1D Burgers Equation

J. Emmanuel JohnsonTakaya Uchida

Jax-ify
Don't Reinvent the Wheel

import autoroot
import jax
import jax.numpy as jnp
import numpy as np
import equinox as eqx
import kernex as kex
import finitediffx as fdx
import diffrax as dfx
import xarray as xr
import matplotlib.pyplot as plt
import seaborn as sns
from tqdm.notebook import tqdm, trange
from jaxtyping import Float, Array, PyTree, ArrayLike
import wandb
from jaxsw._src.domain.base import Domain
from jaxsw._src.models.pde import DynamicalSystem
from jaxsw._src.domain.time import TimeDomain

sns.reset_defaults()
sns.set_context(context="talk", font_scale=0.7)
jax.config.update("jax_enable_x64", True)

%matplotlib inline
%load_ext autoreload
%autoreload 2

Let's start with a simple 2D Linear Advection scheme.
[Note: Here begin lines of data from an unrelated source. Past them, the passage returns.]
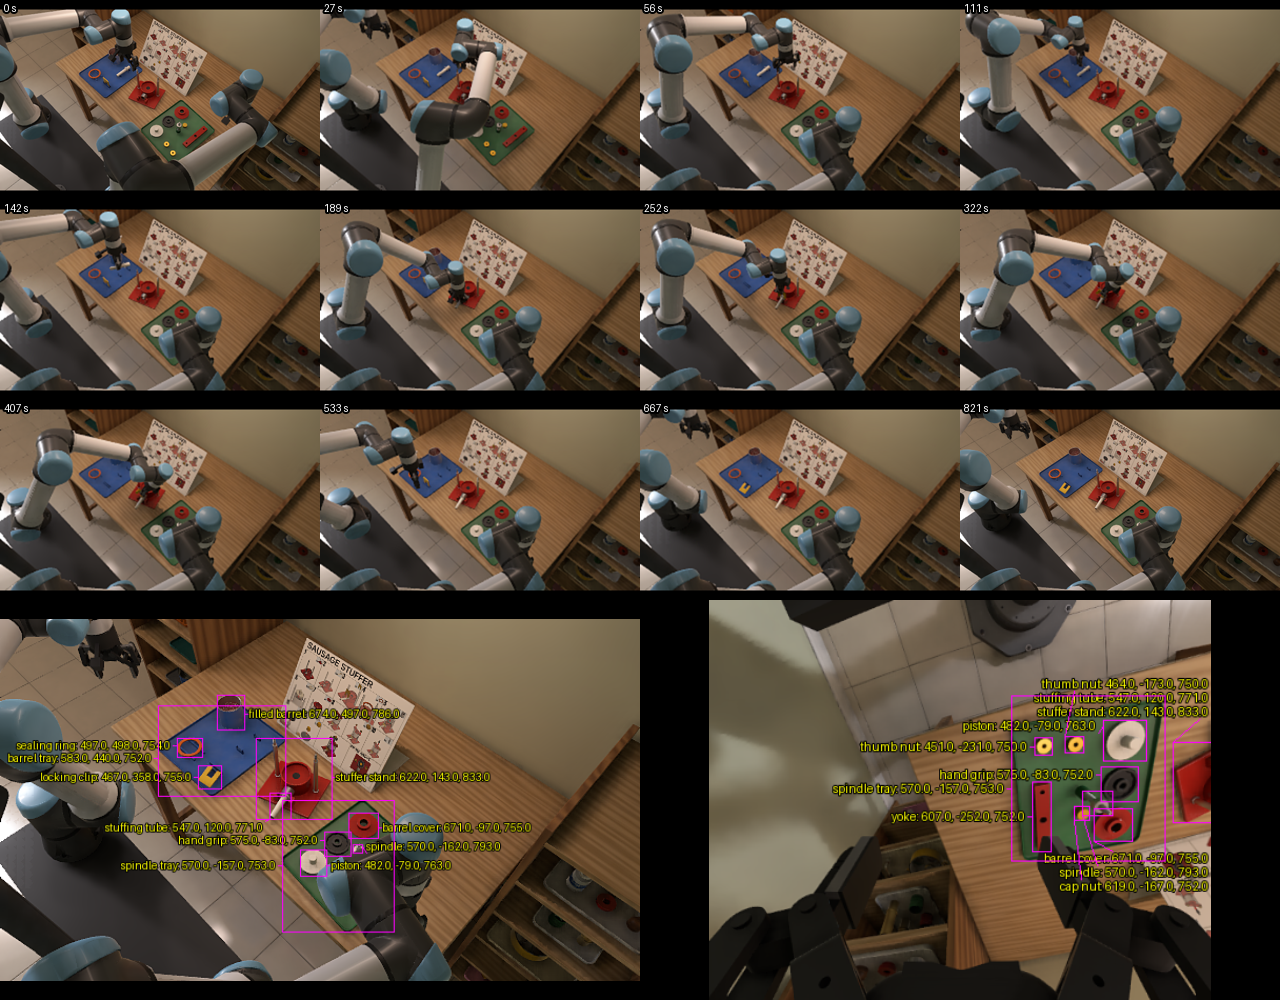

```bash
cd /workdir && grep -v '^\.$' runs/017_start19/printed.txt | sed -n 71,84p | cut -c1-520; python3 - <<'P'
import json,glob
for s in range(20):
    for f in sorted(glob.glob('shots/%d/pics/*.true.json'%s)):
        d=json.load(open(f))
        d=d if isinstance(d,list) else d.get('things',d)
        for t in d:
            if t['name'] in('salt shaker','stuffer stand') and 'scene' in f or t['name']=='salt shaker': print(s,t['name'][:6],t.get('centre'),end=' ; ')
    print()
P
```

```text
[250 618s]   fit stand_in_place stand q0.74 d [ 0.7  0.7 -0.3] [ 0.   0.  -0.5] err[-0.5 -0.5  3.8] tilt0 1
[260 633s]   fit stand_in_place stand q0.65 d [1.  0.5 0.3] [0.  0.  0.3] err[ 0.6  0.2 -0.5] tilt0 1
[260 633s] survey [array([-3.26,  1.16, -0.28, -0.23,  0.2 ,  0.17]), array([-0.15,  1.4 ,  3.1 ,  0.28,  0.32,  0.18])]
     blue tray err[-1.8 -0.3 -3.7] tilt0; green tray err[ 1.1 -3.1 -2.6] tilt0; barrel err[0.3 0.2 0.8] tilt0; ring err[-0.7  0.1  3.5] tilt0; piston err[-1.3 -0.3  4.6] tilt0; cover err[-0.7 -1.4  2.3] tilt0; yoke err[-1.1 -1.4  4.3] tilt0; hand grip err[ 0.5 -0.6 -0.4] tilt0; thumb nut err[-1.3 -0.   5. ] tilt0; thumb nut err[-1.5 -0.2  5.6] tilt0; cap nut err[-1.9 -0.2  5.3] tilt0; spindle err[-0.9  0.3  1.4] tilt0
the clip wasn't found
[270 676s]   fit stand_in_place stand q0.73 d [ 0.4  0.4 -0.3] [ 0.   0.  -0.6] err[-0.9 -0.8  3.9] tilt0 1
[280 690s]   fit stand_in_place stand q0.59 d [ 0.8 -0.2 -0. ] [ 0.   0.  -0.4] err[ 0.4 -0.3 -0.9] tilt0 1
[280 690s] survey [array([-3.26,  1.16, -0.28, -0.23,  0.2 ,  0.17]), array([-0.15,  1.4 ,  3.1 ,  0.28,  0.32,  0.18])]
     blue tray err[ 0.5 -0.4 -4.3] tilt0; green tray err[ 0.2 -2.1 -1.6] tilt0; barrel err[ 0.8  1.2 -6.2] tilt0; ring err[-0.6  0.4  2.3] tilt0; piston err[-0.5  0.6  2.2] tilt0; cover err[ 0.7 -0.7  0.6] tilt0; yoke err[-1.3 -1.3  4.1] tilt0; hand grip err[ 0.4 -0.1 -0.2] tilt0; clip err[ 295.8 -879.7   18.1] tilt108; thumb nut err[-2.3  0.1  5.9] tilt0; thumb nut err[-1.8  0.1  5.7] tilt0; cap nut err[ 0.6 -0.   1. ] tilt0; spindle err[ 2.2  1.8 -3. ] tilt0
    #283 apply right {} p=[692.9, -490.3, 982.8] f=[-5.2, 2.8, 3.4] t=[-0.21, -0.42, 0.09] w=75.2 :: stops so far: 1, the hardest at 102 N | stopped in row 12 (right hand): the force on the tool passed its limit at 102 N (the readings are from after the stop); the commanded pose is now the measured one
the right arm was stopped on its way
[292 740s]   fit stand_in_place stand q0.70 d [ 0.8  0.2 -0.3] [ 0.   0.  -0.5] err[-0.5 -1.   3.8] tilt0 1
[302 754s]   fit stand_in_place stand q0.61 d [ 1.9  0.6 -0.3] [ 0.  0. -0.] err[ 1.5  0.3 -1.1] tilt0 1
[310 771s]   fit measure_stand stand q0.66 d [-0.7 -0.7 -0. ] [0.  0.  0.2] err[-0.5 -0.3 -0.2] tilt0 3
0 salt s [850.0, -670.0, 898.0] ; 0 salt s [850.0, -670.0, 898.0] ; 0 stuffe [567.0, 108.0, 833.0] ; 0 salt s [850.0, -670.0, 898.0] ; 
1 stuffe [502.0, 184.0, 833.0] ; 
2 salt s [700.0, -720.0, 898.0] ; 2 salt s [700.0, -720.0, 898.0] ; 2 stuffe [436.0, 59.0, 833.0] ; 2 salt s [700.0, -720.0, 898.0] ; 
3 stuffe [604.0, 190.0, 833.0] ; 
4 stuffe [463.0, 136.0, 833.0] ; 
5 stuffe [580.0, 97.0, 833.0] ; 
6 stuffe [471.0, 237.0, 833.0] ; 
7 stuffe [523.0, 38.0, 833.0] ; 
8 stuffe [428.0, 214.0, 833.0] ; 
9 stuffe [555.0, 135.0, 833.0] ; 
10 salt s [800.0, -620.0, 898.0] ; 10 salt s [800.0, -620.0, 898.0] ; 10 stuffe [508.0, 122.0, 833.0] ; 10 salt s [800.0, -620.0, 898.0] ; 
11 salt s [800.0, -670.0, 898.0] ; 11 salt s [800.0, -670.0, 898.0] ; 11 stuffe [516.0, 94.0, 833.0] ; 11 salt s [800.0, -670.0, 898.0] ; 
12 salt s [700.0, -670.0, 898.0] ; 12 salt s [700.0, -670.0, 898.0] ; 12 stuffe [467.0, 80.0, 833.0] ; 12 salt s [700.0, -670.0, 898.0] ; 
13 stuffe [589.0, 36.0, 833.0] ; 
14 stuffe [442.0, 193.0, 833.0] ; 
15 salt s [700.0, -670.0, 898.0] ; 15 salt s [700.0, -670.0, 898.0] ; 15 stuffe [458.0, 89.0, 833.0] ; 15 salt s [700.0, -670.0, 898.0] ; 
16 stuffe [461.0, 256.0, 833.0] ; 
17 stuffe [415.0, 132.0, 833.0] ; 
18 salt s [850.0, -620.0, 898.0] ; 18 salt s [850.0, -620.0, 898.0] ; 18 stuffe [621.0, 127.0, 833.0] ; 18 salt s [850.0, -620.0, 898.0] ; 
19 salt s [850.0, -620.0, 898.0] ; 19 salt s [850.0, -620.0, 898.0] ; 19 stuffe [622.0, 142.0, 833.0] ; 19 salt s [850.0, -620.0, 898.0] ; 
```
This PDE is defined as:

\begin{aligned} \frac{\partial u}{\partial t} + u\frac{\partial u}{\partial x} &= \nu\frac{\partial^2 u}{\partial x^2} \end{aligned}

(1)

Here, we are advised to a backwards difference for the advection term, a second order central difference for the diffusion term and a first order time stepper for the time derivative.

Domain¶

nx = 101
xmin = 0.0
xmax = 2.0 * jnp.pi

Domain??

Init signature: Domain(*args, **kwargs)
Source:        
class Domain(eqx.Module):
    """Domain class for a rectangular domain

    Attributes:
        size (Tuple[int]): The size of the domain
        xmin: (Iterable[float]): The min bounds for the input domain
        xmax: (Iterable[float]): The max bounds for the input domain
        coord (List[Array]): The coordinates of the domain
        grid (Array): A grid of the domain
        ndim (int): The number of dimenions of the domain
        size (Tuple[int]): The size of each dimenions of the domain
        cell_volume (float): The total volume of a grid cell
    """

    xmin: tp.Iterable[float] = eqx.static_field()
    xmax: tp.Iterable[float] = eqx.static_field()
    dx: tp.Iterable[float] = eqx.static_field()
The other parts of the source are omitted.